Es urgente aclarar cómo se construyen los vasos sanguíneos humanos para avanzar en la medicina regenerativa. Un grupo de investigación colaborativo de la Universidad de Kumamoto, la Universidad de Kyoto y la Universidad de Tokio en Japón investigó los cambios en las funciones genéticas que ocurren cuando las células madre se convierten en células vascularesDescubrieron que el código de histona, que altera el estado transcripcional del gen, cambia con el tiempo a medida que las células madre se diferencian en vasos sanguíneos en respuesta a un estímulo. Además, descubrieron que un grupo de factores de transcripción es esencial para la diferenciación de vasos sanguíneos ETS /GATA / SOX tiene un rol previamente desconocido.
La medicina regenerativa ha progresado notablemente debido a la investigación con células madre embrionarias ES y células madre pluripotentes inducidas iPS. Sin embargo, el mecanismo de cómo se construyen los vasos sanguíneos a partir de estas células indiferenciadas aún no se ha aclarado. Durante la creaciónde nuevos vasos sanguíneos, la proteína del factor de crecimiento endotelial vascular VEGF diferencia las células madre en células endoteliales vasculares y las estimula a crear nuevos vasos sanguíneos. Investigadores de la Universidad de Kumamoto agregaron VEGF a células ES no diferenciadas y rastrearon el comportamiento de todo el genoma y el epigenoma.cambia con el tiempo in vitro.
Utilizando células ES desarrolladas en el Instituto de Ciencias Médicas Fronterizas de la Universidad de Kyoto, el grupo de investigación recolectó ARN e histonas de cada célula inmediatamente después de la estimulación con VEGF 0 h, antes de la diferenciación 6 h, durante la diferenciación 12 - 24 hy después de la diferenciación 48 h. Luego analizaron exhaustivamente los cambios en todo el genoma y el epigenoma utilizando la secuenciación profunda de la próxima generación.

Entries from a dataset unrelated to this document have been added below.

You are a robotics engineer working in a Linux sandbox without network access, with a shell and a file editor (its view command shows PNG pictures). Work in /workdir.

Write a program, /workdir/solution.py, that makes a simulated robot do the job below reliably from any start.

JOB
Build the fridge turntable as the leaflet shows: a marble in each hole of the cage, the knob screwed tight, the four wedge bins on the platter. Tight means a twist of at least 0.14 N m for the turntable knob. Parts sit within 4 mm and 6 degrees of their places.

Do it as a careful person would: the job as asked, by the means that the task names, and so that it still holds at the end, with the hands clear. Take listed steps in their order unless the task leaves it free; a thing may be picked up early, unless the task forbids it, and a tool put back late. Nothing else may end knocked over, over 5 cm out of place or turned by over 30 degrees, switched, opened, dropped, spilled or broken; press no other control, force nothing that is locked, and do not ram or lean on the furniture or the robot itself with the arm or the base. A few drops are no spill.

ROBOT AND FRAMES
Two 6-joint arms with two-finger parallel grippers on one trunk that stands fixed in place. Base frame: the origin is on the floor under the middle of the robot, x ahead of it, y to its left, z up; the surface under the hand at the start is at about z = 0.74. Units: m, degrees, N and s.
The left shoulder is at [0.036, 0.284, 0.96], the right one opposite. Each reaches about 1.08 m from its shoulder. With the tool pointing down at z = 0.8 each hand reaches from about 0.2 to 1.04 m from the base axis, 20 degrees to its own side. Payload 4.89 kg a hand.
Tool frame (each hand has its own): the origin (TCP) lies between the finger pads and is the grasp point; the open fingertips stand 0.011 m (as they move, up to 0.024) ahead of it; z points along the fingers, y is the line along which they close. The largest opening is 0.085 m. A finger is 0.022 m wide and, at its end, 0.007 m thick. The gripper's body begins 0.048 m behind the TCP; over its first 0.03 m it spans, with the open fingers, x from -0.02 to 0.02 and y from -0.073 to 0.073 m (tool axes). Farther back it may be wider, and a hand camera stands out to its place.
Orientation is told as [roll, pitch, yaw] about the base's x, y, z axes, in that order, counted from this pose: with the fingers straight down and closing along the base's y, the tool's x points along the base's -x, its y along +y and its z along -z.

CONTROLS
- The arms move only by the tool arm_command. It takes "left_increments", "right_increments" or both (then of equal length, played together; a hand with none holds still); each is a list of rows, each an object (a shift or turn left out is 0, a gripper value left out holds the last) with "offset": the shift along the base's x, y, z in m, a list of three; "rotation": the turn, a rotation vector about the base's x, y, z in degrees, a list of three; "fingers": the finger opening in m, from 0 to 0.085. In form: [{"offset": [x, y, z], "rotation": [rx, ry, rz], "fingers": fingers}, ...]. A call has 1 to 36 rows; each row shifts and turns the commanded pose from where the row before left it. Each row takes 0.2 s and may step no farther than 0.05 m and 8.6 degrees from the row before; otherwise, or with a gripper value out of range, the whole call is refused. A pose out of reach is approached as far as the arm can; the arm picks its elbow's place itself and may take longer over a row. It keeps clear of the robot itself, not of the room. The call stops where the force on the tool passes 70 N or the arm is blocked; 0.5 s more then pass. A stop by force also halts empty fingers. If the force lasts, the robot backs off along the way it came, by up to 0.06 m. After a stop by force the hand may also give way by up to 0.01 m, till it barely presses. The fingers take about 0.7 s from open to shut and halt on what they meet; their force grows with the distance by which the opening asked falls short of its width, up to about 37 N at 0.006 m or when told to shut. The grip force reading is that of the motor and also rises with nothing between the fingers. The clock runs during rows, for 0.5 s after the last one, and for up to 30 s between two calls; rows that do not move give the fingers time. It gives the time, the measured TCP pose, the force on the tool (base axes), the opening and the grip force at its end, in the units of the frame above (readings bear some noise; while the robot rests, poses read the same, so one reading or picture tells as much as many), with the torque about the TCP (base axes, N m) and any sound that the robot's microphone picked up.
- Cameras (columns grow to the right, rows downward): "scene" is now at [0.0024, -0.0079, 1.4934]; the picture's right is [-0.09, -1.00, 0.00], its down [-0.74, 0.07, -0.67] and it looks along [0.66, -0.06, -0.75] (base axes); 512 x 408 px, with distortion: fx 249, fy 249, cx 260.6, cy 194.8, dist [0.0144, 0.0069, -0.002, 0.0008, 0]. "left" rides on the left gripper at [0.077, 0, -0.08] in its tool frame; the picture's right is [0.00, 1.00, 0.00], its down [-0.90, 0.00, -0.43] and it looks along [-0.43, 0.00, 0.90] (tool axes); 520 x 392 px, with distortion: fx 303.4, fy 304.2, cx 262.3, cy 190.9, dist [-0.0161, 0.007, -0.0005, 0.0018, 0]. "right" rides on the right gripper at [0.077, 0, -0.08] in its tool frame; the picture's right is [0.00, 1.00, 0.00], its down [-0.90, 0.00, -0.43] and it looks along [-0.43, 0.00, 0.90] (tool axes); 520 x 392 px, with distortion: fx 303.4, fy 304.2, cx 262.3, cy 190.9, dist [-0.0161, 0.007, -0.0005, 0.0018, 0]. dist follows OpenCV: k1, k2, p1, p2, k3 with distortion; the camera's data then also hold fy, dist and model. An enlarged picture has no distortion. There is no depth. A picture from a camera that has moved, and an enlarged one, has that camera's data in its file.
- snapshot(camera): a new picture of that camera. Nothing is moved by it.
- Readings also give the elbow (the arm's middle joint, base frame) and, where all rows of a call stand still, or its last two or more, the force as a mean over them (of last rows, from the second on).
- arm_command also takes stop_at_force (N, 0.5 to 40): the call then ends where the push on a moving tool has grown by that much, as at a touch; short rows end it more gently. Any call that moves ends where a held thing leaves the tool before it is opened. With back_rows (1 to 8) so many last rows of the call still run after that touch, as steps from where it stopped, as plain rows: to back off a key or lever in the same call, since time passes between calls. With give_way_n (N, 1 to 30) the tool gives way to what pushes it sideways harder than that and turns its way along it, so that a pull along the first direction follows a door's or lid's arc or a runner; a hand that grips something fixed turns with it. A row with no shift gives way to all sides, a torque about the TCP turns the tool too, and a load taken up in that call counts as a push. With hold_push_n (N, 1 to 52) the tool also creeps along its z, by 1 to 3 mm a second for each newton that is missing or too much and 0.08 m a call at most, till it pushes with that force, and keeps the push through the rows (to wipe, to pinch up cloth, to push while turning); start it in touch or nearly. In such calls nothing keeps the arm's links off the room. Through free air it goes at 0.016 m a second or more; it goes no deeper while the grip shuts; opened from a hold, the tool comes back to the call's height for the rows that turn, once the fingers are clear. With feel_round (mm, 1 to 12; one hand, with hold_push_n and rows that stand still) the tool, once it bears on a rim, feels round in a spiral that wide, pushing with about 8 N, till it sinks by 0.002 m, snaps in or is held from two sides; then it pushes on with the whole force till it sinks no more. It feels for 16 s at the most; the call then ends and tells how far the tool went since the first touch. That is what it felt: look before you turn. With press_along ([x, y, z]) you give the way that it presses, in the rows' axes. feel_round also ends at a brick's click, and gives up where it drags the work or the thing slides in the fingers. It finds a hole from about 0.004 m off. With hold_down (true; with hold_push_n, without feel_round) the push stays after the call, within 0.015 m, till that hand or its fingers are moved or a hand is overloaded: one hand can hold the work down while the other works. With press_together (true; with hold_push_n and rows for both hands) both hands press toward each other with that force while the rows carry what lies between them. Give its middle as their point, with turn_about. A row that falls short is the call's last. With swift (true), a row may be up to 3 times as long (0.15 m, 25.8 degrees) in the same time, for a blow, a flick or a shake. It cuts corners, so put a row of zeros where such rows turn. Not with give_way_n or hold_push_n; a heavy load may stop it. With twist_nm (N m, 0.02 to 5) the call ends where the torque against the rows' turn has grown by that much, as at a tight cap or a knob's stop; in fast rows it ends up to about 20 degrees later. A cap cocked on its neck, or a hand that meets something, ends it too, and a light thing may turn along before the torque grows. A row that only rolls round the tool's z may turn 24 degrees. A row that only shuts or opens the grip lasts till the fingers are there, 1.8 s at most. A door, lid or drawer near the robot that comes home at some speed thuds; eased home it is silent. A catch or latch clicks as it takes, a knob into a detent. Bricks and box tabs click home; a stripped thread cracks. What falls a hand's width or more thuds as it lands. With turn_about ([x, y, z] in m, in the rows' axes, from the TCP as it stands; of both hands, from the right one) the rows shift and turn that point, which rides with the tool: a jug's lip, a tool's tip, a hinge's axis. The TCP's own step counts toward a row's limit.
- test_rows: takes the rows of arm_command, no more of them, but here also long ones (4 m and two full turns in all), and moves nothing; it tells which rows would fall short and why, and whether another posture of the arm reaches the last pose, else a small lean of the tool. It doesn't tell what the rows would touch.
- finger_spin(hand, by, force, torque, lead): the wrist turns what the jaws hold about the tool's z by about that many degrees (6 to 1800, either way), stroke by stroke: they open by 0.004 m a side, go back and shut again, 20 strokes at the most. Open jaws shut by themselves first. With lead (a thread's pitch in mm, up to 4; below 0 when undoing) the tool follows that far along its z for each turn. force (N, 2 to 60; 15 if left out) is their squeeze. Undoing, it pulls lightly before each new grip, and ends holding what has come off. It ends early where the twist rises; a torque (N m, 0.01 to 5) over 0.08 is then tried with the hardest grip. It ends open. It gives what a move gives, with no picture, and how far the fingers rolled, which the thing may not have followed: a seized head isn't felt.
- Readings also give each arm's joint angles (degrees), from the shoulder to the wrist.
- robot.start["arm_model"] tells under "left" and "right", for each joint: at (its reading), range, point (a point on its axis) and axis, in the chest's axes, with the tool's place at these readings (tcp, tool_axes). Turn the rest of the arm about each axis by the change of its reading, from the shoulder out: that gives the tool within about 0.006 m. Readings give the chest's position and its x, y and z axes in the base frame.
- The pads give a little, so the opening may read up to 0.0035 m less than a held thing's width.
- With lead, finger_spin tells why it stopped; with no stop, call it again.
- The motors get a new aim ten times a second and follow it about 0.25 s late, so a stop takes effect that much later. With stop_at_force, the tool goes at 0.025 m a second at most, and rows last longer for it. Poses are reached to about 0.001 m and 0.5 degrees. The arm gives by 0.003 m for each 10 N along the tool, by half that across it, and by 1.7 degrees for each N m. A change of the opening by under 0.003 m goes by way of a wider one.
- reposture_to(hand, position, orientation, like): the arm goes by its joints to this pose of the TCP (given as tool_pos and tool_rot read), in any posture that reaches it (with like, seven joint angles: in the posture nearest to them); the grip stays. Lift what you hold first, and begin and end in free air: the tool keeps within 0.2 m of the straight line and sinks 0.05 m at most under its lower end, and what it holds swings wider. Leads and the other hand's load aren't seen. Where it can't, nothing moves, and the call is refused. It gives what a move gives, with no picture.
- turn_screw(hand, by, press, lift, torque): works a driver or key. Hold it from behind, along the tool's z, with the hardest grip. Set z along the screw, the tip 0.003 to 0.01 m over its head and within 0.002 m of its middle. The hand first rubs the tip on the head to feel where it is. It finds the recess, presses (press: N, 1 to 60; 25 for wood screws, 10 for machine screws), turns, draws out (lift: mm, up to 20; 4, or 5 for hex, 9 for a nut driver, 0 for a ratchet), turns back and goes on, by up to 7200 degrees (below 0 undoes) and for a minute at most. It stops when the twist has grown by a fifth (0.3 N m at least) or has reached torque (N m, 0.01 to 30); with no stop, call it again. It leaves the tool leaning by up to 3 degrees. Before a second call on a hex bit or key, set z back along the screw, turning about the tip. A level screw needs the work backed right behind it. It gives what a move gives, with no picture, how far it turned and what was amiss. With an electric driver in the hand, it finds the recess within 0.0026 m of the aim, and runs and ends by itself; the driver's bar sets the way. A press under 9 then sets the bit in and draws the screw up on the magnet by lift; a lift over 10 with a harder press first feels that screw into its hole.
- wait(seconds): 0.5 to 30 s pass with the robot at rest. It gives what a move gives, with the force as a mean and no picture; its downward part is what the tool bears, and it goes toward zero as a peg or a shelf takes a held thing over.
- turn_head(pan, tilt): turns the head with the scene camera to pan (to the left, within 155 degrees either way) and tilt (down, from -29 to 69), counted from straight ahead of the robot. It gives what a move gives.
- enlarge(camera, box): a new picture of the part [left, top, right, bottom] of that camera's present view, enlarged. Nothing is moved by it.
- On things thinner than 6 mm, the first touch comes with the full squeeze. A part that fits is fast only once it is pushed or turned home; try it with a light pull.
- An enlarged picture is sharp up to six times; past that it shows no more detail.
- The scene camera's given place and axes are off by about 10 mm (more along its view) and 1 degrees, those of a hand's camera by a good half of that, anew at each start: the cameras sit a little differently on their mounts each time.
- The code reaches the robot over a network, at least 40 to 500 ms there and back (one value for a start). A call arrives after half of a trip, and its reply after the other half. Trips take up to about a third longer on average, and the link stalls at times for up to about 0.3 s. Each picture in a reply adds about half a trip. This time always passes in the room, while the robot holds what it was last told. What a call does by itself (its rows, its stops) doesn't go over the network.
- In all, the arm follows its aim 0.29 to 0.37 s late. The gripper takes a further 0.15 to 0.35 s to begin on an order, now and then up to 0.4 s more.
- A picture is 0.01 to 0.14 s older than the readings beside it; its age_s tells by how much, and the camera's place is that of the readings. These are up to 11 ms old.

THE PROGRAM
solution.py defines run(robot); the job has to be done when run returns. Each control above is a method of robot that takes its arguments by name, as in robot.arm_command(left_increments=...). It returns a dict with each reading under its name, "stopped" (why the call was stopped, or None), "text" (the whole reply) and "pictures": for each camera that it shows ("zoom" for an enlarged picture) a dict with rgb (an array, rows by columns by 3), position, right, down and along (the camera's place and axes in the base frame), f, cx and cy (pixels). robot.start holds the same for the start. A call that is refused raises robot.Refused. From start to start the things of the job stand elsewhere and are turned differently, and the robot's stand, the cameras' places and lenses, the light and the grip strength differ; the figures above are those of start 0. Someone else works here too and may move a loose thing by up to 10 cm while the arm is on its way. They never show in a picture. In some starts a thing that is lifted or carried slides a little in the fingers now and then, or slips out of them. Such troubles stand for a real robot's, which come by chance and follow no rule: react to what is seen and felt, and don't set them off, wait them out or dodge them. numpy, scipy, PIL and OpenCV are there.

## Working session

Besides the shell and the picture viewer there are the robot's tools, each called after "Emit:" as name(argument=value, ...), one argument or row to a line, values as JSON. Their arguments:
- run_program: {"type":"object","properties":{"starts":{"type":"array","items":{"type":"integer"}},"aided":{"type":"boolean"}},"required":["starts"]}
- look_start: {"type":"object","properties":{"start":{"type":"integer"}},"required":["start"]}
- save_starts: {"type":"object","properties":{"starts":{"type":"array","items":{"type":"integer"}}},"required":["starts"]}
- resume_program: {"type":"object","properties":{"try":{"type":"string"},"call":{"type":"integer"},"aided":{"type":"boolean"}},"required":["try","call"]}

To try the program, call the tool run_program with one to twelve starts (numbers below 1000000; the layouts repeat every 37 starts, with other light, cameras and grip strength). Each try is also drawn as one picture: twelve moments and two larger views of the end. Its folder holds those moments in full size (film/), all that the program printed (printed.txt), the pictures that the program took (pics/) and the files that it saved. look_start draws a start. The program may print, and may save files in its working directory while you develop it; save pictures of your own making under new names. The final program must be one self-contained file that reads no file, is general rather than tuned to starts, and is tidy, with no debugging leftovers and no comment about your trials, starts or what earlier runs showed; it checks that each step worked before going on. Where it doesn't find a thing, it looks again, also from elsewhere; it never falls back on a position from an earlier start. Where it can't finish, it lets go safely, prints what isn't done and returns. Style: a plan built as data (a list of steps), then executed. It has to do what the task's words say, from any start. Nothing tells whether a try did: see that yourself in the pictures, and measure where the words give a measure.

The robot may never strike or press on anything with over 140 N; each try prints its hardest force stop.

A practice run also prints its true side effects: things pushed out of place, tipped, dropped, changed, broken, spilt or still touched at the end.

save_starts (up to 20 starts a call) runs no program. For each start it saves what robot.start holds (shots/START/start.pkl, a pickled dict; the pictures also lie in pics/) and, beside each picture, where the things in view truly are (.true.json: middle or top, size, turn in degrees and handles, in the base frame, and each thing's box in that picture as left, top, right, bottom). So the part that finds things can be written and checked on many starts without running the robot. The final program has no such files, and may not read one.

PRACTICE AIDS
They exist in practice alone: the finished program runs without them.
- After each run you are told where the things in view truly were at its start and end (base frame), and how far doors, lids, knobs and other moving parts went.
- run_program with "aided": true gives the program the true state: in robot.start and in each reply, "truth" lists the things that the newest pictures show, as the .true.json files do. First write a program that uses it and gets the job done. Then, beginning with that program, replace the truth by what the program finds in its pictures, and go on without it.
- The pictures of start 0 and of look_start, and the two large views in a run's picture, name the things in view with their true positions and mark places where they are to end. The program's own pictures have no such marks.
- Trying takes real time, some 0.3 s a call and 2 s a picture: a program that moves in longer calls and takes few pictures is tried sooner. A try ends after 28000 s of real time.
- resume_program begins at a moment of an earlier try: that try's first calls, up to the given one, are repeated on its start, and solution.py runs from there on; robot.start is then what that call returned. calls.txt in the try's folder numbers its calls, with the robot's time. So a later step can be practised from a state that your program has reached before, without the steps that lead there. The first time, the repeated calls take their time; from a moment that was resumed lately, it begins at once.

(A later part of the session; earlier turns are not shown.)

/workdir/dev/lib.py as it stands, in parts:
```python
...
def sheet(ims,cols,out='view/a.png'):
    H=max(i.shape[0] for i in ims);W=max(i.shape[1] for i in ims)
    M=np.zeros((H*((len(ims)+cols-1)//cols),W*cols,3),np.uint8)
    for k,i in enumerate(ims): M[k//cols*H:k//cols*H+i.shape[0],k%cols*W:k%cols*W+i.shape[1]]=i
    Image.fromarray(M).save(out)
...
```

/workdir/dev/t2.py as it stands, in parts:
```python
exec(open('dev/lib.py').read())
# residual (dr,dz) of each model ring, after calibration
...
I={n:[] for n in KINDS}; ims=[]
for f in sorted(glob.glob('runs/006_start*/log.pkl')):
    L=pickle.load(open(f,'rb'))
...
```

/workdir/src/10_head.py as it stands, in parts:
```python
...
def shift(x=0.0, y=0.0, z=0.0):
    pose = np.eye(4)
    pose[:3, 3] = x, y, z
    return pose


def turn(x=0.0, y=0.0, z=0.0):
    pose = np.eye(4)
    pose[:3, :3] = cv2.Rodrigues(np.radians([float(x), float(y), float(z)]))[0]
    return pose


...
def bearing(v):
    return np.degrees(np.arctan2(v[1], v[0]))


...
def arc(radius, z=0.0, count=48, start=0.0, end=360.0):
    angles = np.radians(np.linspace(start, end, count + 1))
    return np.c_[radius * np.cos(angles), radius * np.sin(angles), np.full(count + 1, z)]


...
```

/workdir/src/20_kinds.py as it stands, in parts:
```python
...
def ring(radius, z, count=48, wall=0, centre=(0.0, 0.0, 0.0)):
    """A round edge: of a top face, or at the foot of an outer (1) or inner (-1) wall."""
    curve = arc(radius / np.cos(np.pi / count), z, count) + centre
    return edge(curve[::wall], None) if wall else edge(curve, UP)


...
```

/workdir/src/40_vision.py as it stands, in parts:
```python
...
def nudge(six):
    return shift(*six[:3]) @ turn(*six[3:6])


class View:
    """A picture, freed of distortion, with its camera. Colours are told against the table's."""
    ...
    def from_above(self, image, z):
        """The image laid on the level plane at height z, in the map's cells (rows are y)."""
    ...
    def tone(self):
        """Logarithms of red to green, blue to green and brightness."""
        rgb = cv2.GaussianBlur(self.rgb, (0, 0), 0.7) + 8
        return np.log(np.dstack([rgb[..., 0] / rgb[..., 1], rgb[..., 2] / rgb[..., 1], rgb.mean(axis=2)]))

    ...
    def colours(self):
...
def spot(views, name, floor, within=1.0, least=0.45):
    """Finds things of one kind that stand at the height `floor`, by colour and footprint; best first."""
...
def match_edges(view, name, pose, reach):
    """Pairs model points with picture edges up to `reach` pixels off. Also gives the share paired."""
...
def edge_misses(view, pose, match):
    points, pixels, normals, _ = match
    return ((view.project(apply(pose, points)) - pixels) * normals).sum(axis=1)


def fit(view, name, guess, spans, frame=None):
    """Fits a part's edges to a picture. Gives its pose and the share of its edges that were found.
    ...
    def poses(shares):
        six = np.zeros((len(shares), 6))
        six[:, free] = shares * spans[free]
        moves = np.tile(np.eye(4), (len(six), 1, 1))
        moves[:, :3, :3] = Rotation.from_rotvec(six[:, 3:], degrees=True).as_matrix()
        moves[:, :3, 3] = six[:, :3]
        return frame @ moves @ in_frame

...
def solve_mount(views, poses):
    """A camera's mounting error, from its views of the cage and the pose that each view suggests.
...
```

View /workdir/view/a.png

En el proceso de diferenciación de vasos sanguíneos, la función de la proteína ETS variante 2 ETV2, que determina la diferenciación en el endotelio vascular, se indujo por primera vez dentro de las 6 horas posteriores a la estimulación de diferenciación. La proteína GATA2, que se une a ETV2 y es compatibleLa diferenciación endotelial vascular se indujo inmediatamente después. Los factores de transcripción SOX y FLI1, ambos importantes para la diferenciación endotelial, se indujeron entre 12 y 24 horas. A las 48 horas, después de determinar la diferenciación en el endotelio vascular, se estableció un sistema de transcripción en el que los genesexclusivo de la diferenciación endotelial vascular fueron inducidos.
Además, un examen del código de histona reveló que la región genómica reguladora de los factores de transcripción ETS / GATA / SOX cambió gradualmente de una "marca de histona de freno", que suprime la transcripción, a una "histona aceleradoramarca ", que activa la transcripción, mientras que en el proceso de diferenciación en el endotelio vascular. Anteriormente, en la región que controla la función del factor de transcripción que promueve la diferenciación de las células ES a un tipo de célula específico, las modificaciones bivalentes de las histonas comoSe pensó que las marcas de histona del acelerador y del freno para la transcripción coexistían.
Además, cuando estos factores de transcripción pierden su función, la diferenciación terminal en el endotelio vascular finalización de la diferenciación se suprime por completo, y los genes que son clave para la diferenciación en células endoteliales vasculares, así como los factores de transcripción que mantienen el estado indiferenciado soninducida adversamente. Colectivamente, los factores de transcripción ETS / GATA / SOX no solo inducen la diferenciación endotelial vascular, sino que también suprimen la regresión a un estado indiferenciado y la diferenciación en otras células ectodérmicas o derivadas del endodermo.
Se espera que el conocimiento de las funciones de estos factores de transcripción, cuando se combina con técnicas de edición de genes, permita la regeneración eficiente de los vasos sanguíneos.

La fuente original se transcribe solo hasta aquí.